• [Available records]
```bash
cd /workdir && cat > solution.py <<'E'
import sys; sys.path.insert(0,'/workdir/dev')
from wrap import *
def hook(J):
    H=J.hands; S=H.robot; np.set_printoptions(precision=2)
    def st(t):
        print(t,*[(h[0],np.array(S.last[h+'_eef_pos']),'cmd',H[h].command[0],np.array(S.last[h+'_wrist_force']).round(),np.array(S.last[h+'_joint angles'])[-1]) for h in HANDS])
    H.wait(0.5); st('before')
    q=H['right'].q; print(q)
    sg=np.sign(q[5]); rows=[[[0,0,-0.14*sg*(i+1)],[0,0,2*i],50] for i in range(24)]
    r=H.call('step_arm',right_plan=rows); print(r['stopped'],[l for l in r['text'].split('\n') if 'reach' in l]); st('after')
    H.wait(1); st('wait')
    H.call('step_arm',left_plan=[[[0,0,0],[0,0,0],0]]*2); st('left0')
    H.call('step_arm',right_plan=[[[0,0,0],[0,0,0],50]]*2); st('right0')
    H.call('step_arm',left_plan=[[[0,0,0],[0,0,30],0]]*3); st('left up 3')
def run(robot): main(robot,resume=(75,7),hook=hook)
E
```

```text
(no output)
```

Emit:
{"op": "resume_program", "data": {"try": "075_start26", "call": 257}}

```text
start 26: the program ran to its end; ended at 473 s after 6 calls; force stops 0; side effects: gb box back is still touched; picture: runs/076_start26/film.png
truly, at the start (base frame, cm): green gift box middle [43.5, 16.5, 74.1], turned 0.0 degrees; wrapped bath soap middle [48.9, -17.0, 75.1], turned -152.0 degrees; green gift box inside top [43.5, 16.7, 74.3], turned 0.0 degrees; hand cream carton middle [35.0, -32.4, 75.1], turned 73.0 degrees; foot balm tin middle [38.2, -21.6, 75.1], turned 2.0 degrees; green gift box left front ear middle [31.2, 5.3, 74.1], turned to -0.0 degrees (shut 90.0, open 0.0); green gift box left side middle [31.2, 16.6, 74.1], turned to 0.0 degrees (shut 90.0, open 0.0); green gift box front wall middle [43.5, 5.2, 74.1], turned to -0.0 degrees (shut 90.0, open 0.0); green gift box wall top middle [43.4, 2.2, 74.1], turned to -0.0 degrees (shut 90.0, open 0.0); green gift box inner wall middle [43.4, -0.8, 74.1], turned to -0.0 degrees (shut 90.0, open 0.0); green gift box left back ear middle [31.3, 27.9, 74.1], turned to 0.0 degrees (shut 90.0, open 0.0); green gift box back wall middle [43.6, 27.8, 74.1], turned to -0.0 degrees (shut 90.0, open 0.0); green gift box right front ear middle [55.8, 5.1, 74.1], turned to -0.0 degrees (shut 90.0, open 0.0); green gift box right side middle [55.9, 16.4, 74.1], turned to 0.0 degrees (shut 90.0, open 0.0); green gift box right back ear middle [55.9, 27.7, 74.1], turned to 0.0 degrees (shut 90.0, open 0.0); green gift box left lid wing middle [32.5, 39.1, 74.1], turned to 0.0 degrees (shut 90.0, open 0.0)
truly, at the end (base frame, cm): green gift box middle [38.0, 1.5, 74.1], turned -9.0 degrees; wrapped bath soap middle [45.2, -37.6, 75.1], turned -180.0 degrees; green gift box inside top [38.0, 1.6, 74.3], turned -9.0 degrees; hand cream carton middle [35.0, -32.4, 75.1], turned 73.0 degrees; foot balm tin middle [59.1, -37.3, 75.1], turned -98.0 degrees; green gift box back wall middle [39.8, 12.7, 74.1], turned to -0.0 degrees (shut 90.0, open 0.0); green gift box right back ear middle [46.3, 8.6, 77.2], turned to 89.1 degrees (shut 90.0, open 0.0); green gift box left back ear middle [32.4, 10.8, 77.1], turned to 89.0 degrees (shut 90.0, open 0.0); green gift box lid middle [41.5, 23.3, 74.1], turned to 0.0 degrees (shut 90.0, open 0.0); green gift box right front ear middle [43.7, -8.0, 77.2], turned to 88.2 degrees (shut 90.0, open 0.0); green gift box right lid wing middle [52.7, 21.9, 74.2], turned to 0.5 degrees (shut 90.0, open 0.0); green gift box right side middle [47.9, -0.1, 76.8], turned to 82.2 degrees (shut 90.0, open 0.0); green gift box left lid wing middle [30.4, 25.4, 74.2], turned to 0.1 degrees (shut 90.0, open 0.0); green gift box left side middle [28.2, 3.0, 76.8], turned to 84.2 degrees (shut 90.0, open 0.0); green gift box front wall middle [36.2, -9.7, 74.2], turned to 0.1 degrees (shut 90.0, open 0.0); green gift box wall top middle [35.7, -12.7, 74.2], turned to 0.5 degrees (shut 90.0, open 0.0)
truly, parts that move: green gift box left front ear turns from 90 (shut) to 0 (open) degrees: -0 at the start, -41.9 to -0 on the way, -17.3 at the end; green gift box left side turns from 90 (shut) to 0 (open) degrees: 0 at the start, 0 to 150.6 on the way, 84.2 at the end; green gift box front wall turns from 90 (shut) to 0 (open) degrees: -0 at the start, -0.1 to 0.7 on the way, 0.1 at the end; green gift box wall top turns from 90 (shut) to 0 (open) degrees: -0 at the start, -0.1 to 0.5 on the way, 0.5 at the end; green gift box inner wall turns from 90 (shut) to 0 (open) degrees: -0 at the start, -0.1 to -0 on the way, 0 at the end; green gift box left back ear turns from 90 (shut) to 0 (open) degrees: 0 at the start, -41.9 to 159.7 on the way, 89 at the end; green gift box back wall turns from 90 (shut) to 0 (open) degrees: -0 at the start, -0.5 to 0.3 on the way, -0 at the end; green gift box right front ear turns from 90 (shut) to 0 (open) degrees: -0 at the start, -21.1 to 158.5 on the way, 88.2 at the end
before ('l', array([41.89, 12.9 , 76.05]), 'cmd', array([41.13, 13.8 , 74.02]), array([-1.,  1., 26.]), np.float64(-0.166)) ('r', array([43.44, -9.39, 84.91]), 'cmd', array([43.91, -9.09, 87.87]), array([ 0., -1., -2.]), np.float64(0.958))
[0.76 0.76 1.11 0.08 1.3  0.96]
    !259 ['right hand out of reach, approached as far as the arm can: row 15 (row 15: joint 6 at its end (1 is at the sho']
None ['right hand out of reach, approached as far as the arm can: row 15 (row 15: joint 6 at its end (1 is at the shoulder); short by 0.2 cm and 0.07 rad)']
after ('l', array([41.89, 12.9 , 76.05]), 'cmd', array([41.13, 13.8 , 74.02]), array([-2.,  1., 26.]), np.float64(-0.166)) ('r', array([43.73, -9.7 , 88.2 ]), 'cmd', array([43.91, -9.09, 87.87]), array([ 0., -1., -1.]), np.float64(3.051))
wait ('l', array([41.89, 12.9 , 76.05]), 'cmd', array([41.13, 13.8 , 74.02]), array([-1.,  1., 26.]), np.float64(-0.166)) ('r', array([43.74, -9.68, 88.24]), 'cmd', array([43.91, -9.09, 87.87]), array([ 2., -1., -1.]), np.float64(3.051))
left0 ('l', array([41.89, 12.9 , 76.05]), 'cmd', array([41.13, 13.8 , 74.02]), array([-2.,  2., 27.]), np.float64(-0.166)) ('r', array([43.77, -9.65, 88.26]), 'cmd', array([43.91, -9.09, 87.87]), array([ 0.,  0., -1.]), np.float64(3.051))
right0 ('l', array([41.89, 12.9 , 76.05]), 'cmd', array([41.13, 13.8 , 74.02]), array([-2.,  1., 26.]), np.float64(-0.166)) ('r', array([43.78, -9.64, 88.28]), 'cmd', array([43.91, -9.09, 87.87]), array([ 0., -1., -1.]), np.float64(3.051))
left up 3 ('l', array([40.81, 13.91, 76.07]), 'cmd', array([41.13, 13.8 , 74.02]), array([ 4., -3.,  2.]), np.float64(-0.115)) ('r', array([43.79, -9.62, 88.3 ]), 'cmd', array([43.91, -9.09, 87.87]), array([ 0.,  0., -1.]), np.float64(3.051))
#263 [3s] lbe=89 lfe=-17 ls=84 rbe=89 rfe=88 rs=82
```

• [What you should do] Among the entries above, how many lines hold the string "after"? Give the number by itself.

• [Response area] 3